6 minutes #fantastique #fées
Michelle se concentre pour adopter le ton le plus dramatique possible, mais, s’il faut avouer qu’elle est une bien piètre actrice, Méjane est bon public.
– Je ne suis qu’un panda !
– Je suis une marmotte, répond sa fiancée, pas bien certaine d’avoir compris la règle du jeu.
– Mais non !
Effectivement, elle n’a pas compris.
– Que suis-je censée répondre ? se plaint-elle.
– Je suis un gros panda tout mou, c’est un fait, ça n’attend pas de réponse !
Méjane tapote sa cuisse et tente :
– Viens sur mes genoux, mon gros panda tout mou.
Tout en le prononçant à voix haute, elle se rend compte qu’elle ne sait pas quel peut être le féminin de panda. Y a-t-il un féminin, d’ailleurs ? Probablement, les nounours noir et blanc doivent bien se reproduire… quoiqu’il lui semble qu’elle ait lu quelque part que les grosses bêtes avaient des soucis à ce niveau.
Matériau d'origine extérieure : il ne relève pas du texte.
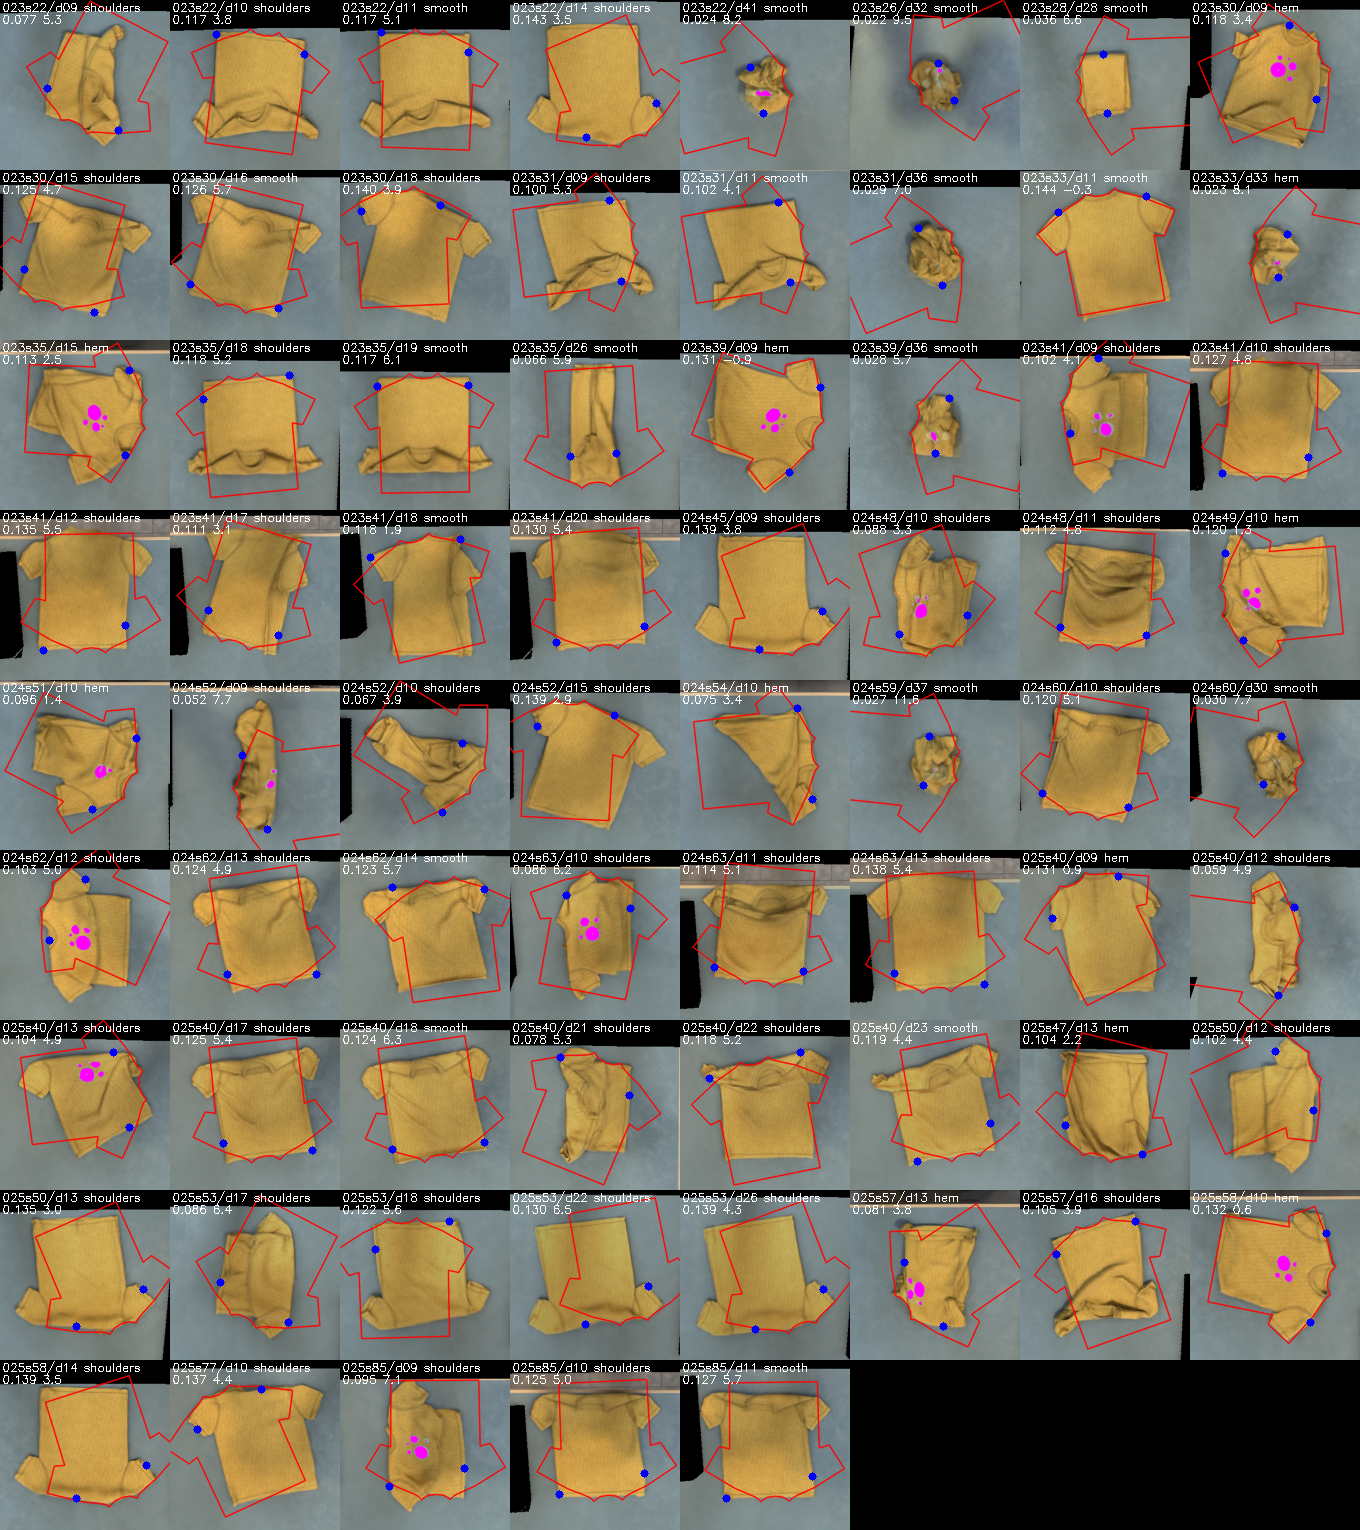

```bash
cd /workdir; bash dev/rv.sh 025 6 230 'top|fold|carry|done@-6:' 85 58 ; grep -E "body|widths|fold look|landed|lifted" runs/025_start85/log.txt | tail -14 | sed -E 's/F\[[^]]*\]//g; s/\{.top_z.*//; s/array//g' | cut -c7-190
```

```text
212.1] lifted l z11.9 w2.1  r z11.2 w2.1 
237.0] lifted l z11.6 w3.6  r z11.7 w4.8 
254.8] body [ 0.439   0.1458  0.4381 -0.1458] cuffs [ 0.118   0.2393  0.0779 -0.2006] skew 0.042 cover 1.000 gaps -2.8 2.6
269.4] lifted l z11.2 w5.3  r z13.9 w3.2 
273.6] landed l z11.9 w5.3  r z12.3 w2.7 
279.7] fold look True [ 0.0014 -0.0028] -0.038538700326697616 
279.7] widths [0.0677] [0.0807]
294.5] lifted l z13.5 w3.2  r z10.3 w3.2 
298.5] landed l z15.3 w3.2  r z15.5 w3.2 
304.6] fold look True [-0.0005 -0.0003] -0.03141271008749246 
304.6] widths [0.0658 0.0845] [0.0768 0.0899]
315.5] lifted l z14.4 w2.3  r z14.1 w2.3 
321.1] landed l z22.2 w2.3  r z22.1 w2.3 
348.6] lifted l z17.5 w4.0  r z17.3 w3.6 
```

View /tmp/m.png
Ses rêveries sont déjà loin du salon, quelque part en Asie peut-être, et Michelle a saisi l’absence dans le regard qui s’est fait brusquement lointain.
– Méjane !
La voix est stridente et ramène la rêveuse à la réalité. Le petit salon est meublé d’une affreuse façon depuis qu’elles ont emménagé ensemble il y a trois mois, entassant leurs affaires respectives dans le plus parfait désordre. Il faudrait qu’elle…
– Méjane !!!
La voix est plus impérieuse. Que lui veut le gros panda tout mou ?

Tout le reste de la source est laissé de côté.